What The Fashion Forward Tyrant Is Wearing

Golly gee, I’m a tired little Diurnal Introvert today. Last evening, I Attended An Event and Made Conversation With Humans, most of whom I did not know hitherto. I’m pretty sure I Spoketh the Rubbish (well, yeah, so what is new?!). But it is better to be silly than dull. This type of experience does tend to fill the brain with Notions, which then kept me awake and analysing way past Emy-sleepsleep-time. And of course, this morning, I awoke with the birds, as usual. In short: *feeble moaning sound* *smiling, however* ;-)

Observations: Municipal library seating is harsh on the posterior. The English really cannot help but congregate around a tea urn (seriously, a circle formed around the sainted thing, as if ’twere an holy well, with occasional reverent reachings into the sacred biscuit tin).

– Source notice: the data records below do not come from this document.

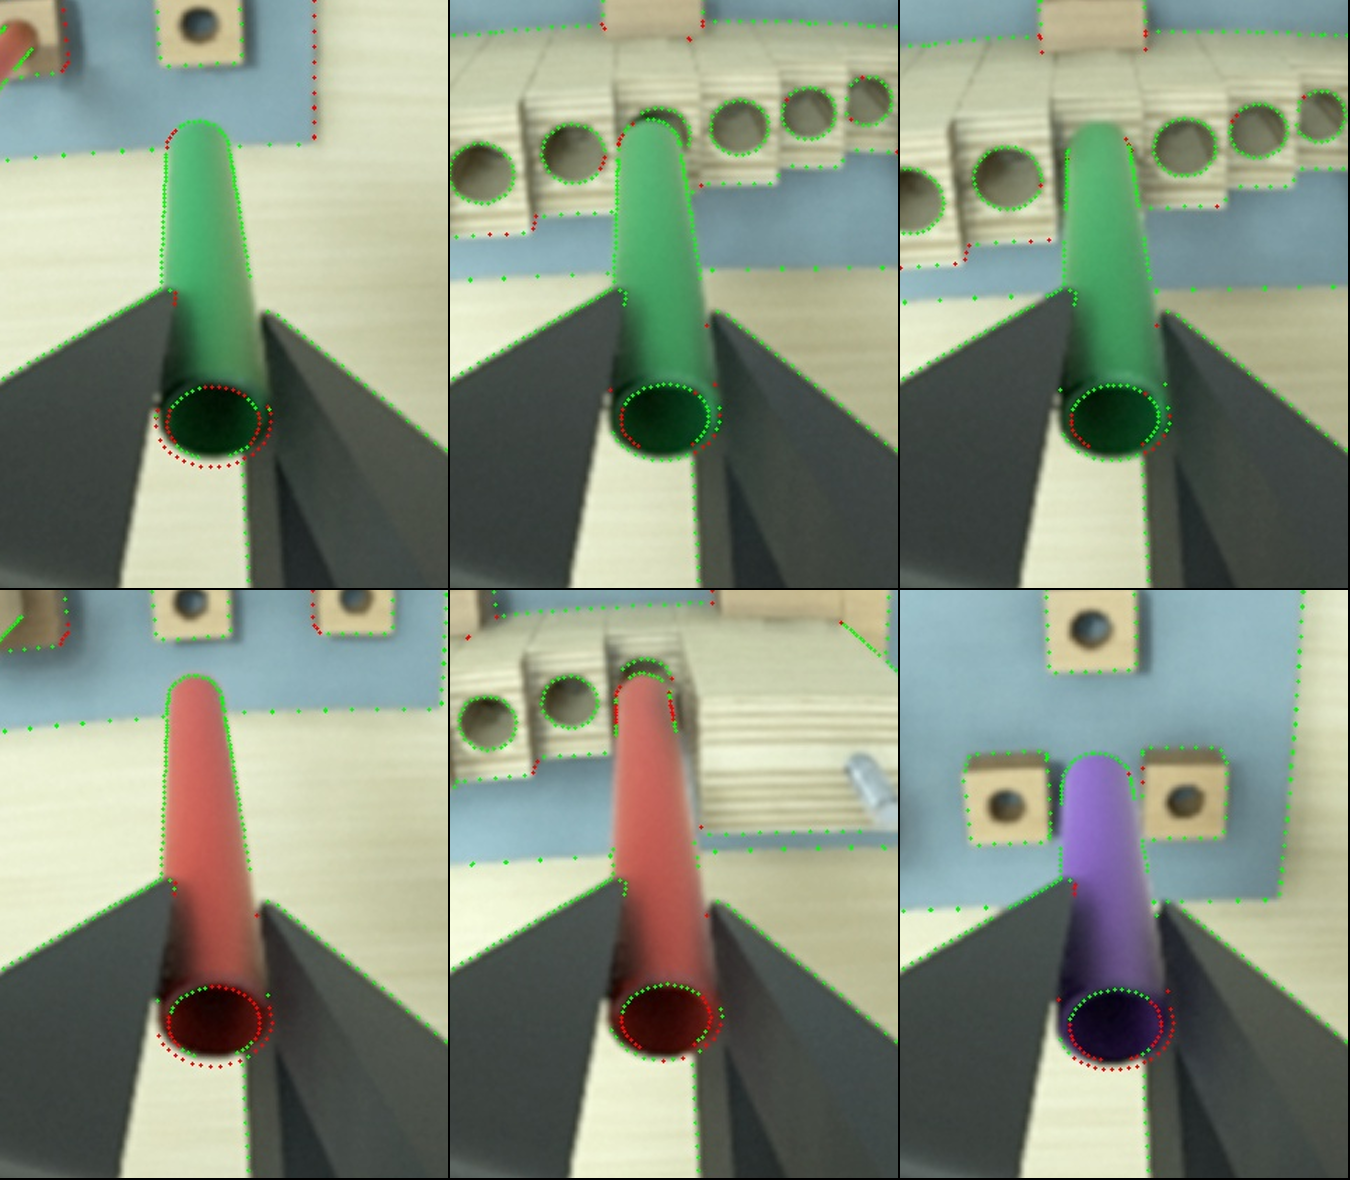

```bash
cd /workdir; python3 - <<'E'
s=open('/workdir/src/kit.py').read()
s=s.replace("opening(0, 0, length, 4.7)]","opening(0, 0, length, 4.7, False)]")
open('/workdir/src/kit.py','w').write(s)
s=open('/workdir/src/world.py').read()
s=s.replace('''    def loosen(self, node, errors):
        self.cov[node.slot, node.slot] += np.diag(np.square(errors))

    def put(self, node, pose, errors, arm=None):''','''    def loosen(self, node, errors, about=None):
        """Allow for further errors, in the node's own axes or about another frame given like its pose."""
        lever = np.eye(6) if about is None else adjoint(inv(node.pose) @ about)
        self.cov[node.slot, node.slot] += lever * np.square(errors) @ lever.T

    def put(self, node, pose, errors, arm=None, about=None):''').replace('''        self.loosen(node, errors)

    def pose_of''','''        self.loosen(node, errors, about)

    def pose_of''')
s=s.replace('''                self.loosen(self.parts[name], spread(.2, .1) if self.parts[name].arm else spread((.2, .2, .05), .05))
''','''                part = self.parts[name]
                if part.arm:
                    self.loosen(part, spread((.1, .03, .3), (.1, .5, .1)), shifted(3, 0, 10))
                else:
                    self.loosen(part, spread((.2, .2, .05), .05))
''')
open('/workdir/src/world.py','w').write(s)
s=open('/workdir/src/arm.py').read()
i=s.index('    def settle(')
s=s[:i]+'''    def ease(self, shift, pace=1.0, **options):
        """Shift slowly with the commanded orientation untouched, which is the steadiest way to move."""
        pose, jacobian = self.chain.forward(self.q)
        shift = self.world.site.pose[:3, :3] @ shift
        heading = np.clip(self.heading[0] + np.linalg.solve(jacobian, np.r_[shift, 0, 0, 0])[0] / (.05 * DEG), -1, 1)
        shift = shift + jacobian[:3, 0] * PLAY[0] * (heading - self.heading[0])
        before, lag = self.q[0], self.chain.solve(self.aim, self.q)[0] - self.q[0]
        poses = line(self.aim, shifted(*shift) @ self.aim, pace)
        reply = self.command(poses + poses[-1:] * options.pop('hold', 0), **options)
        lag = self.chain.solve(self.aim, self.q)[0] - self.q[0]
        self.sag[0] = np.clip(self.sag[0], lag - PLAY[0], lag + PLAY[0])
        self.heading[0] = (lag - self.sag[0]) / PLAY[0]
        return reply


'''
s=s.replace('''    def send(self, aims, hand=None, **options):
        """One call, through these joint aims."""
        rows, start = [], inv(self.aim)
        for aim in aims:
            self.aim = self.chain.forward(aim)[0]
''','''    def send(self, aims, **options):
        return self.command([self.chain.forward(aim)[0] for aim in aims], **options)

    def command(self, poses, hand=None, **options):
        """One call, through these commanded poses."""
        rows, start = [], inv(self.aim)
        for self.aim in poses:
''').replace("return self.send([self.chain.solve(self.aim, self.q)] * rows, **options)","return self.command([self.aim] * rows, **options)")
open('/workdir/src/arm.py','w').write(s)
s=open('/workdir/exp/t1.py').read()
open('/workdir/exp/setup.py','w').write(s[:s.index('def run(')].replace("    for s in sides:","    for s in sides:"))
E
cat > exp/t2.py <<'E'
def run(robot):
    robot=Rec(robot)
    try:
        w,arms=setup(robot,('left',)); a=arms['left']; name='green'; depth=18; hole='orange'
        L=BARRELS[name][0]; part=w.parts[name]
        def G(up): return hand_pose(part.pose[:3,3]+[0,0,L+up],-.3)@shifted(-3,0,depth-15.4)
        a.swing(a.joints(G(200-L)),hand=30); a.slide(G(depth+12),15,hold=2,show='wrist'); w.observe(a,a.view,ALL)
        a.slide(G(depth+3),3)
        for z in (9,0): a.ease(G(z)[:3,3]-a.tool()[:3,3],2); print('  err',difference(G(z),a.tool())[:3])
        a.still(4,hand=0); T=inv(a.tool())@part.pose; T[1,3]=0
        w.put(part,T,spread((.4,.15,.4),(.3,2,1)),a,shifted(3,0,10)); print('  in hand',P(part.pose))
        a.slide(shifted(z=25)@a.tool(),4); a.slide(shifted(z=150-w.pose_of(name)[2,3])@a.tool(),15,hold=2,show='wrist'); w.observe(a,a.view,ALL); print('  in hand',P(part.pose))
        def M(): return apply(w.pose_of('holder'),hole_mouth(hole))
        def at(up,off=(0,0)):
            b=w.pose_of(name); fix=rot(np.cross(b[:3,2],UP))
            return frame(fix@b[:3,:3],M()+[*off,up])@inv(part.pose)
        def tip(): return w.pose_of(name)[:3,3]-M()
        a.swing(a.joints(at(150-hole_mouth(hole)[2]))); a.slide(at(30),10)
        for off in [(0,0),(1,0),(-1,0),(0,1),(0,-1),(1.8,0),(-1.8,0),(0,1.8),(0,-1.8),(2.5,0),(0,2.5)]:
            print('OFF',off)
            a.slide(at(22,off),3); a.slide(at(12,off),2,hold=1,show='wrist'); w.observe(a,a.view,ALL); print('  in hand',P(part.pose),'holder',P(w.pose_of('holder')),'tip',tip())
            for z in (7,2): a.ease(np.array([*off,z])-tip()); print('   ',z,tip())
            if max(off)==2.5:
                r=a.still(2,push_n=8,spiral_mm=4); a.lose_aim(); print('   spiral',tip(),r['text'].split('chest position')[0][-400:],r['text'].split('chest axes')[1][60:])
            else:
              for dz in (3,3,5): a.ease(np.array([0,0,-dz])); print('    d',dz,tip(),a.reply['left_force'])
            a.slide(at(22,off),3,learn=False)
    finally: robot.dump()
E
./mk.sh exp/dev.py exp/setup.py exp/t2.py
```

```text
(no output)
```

The event in q. was a film showing with introductory remarks (the idea shall be to establish a film club: you may choose a film to be shown, but you must say a little something about it first). Last evening’s selection: none other than ‘Flash Gordon’. Ideal fare for a drizzly evening in January. Leaving the place afterwards, the dinginess of Exeter after dark made for a depressing contrast with the powerfully outrageous world of the film. Regarding the introductory remarks - well, the gauntlet was well and truly flourished ’n’ thrown down by a knowledgeable and eloquent fellow… which awakes the spirit of challenge in Yrs Trly. I like a podium, me (much more than awkward chat around a tea urn!). And am an ignorant fellow, but perhaps also eloquent under some circumstances? …We’ll see.

Well, whatever, if nothing else I now have ample wardrobe inspiration for whenever I do get around to taking over the galaxy. As dictators go I’d be fairly lax ’n’ lenient, but definitely Fabudorable.

Further observations: to be sober in an only-just-slightly-inebriated world is most certainly surreal. I had a long wait for the bus home, so I walked right up to the centre of town and further still (to kill time) before stopping to await my carriage. Outside Subway, I witnessed one young man cheerfully chasing another whilst shouting, “Yer a Corgi! Yer a Corgi!” If this is current slang, I have no idea what it means (perhaps “You have short legs, large ears, and I think you’re cute”?).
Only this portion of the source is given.